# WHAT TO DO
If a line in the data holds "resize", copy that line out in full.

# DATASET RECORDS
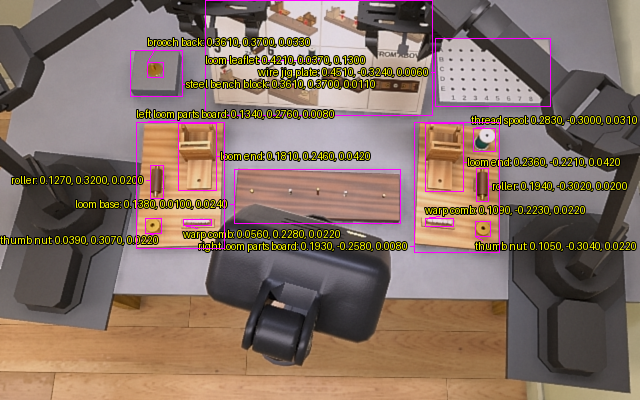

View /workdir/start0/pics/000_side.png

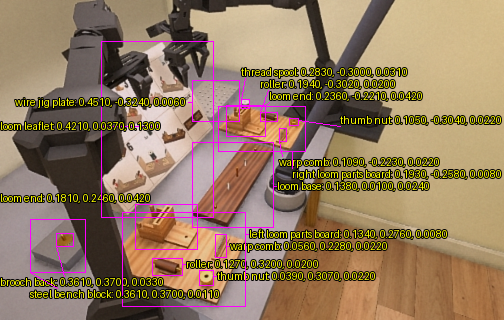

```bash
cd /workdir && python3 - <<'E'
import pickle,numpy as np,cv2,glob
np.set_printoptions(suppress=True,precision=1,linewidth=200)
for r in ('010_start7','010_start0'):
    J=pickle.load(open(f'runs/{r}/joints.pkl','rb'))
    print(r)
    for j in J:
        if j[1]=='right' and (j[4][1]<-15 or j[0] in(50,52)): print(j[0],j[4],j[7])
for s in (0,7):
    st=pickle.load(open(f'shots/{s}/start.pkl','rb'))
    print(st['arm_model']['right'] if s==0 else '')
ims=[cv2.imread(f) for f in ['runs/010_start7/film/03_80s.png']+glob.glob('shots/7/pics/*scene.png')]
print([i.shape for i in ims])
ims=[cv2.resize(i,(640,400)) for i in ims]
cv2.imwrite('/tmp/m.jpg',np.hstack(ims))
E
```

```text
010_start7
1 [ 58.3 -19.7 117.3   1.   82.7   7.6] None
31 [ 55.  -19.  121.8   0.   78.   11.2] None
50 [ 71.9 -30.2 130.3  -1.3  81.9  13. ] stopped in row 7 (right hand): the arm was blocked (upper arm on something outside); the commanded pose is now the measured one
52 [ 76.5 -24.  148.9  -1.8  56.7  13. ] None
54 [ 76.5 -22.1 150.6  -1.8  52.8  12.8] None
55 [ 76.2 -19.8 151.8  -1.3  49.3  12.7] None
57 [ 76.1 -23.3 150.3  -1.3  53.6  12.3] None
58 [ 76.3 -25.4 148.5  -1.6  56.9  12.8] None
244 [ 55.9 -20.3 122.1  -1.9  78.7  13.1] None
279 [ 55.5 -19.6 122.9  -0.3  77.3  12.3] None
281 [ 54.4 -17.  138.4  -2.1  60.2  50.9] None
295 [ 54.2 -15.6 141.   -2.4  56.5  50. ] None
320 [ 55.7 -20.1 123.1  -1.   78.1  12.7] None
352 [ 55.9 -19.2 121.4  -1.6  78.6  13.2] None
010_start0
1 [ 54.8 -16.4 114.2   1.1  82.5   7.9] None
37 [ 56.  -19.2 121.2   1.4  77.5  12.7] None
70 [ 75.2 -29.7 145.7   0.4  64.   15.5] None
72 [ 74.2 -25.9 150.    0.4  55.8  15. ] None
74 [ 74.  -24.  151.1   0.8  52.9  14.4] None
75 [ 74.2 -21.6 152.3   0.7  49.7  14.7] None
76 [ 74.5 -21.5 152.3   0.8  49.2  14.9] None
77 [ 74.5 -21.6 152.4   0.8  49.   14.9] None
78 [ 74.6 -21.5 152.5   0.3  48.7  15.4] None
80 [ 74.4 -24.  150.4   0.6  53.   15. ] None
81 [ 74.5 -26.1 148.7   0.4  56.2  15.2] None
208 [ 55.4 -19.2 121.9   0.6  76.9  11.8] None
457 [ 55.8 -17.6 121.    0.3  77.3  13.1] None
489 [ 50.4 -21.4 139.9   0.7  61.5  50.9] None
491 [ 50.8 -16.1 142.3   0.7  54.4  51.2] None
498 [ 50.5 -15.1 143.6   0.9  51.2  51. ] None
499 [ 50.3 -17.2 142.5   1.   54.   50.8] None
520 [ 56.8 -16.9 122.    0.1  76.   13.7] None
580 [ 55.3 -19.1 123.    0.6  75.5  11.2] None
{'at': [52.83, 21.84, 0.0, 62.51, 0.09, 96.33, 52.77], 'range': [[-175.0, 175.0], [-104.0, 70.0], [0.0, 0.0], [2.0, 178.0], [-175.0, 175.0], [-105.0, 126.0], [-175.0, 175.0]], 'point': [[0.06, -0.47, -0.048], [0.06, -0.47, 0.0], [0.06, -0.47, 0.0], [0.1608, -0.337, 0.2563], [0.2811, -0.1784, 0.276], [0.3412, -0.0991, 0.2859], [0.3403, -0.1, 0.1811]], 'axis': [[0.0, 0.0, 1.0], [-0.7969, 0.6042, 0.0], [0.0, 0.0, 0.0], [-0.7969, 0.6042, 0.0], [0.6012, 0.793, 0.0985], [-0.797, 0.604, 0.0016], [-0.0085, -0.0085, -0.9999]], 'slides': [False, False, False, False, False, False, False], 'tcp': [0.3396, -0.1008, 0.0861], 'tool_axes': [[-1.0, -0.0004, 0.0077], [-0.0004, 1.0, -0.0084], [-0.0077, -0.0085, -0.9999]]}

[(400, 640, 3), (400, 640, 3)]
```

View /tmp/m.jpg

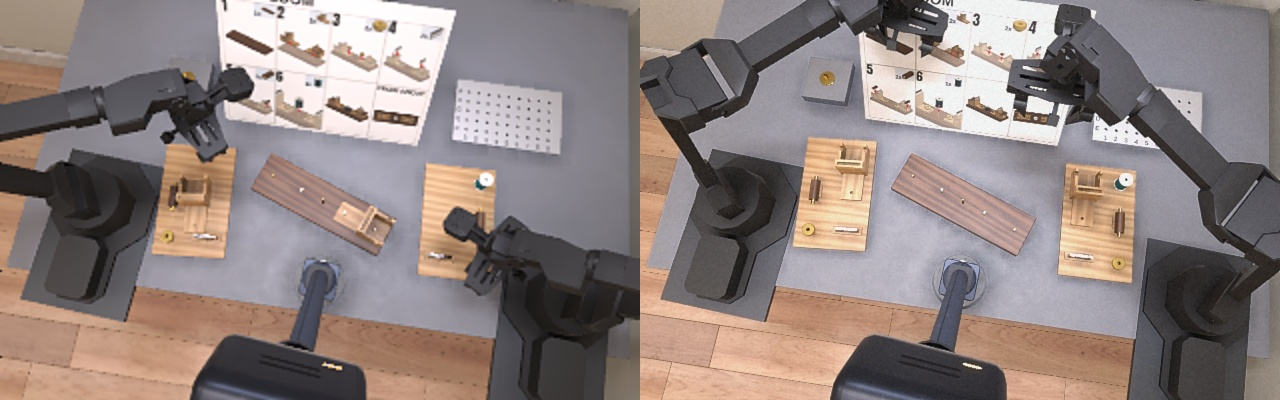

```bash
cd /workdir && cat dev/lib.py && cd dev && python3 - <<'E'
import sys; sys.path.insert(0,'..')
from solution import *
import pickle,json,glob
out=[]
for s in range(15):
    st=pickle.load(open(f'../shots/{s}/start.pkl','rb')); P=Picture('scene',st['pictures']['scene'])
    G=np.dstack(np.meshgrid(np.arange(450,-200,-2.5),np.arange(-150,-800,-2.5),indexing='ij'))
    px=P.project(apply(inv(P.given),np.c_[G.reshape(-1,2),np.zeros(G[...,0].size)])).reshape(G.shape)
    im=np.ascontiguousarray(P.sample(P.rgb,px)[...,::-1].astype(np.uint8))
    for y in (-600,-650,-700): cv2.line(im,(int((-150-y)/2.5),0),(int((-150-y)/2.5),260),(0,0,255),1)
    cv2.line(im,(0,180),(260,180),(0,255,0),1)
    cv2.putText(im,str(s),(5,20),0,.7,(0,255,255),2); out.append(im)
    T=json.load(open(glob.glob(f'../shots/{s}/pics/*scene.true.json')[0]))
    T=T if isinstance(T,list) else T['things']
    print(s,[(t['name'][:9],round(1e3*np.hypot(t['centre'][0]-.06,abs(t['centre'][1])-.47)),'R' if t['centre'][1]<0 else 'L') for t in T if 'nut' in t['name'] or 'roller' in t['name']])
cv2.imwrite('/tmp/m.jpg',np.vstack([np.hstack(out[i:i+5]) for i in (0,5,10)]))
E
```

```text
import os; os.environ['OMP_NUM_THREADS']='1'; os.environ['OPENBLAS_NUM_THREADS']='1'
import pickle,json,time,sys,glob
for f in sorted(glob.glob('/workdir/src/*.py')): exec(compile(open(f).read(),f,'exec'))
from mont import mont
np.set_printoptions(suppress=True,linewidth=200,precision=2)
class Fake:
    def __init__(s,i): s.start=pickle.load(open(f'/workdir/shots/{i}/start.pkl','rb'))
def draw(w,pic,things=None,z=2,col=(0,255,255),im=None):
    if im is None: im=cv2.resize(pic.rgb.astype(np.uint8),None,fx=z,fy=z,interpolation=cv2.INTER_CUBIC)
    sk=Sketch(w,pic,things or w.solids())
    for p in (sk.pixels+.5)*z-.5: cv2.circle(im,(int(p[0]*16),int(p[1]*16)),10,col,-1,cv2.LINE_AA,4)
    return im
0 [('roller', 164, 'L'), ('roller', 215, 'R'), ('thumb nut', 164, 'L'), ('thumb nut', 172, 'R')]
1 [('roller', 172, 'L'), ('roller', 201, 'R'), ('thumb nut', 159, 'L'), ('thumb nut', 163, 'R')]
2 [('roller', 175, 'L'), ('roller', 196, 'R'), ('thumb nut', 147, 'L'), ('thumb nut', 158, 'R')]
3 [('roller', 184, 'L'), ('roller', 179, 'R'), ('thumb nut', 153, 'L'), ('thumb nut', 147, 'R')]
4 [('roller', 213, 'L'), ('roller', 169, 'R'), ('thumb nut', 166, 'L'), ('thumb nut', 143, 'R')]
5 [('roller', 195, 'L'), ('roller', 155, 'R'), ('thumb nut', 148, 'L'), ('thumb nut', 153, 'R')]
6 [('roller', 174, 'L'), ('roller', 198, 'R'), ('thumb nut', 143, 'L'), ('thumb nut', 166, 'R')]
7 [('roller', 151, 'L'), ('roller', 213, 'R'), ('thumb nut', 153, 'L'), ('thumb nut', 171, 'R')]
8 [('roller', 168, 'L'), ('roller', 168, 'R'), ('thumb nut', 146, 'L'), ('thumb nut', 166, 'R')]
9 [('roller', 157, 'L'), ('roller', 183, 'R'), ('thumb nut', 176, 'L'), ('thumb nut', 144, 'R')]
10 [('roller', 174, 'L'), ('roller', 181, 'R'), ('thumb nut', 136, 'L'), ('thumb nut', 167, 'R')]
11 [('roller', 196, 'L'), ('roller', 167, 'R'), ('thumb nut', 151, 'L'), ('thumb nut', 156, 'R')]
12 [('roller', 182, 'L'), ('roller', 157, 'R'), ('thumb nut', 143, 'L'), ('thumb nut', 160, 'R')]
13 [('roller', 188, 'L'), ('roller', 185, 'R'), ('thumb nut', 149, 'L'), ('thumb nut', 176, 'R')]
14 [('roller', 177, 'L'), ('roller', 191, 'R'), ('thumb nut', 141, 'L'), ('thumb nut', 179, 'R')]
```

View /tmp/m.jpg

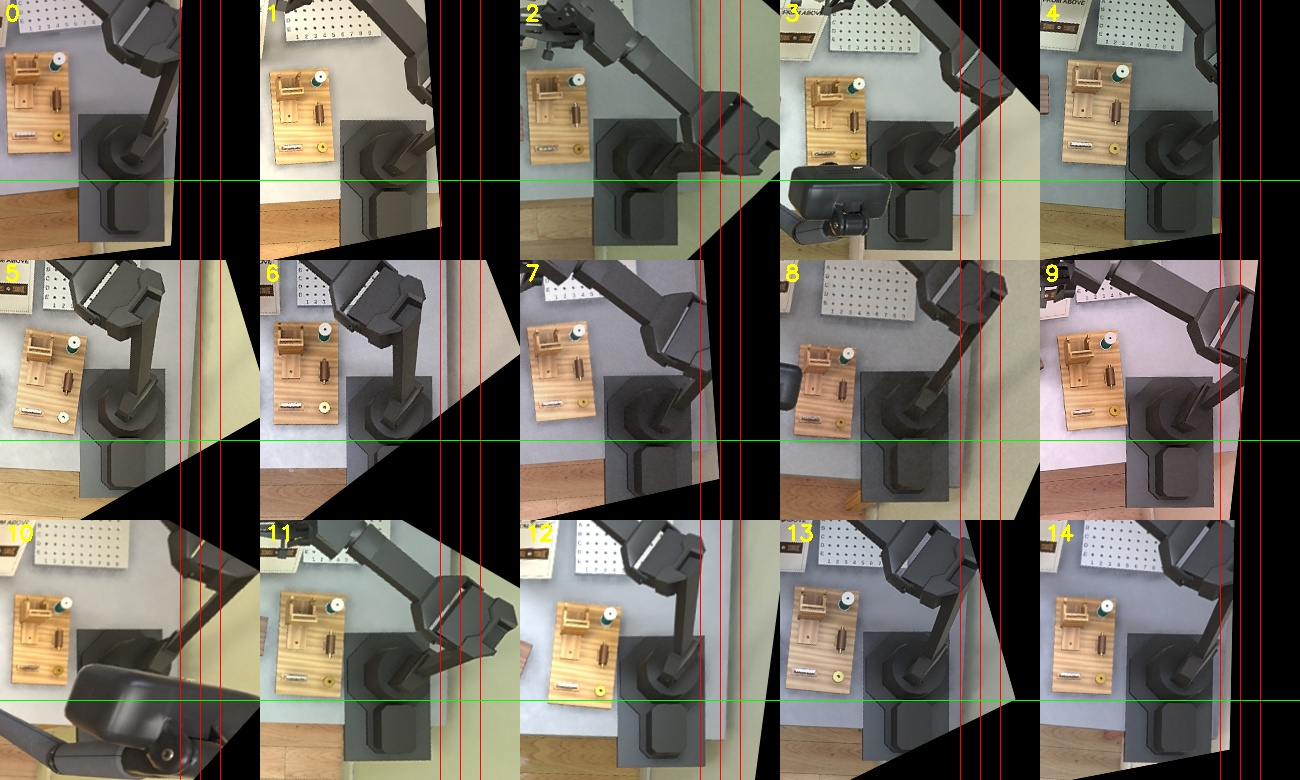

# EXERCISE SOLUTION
ims=[cv2.resize(i,(640,400)) for i in ims]
    if im is None: im=cv2.resize(pic.rgb.astype(np.uint8),None,fx=z,fy=z,interpolation=cv2.INTER_CUBIC)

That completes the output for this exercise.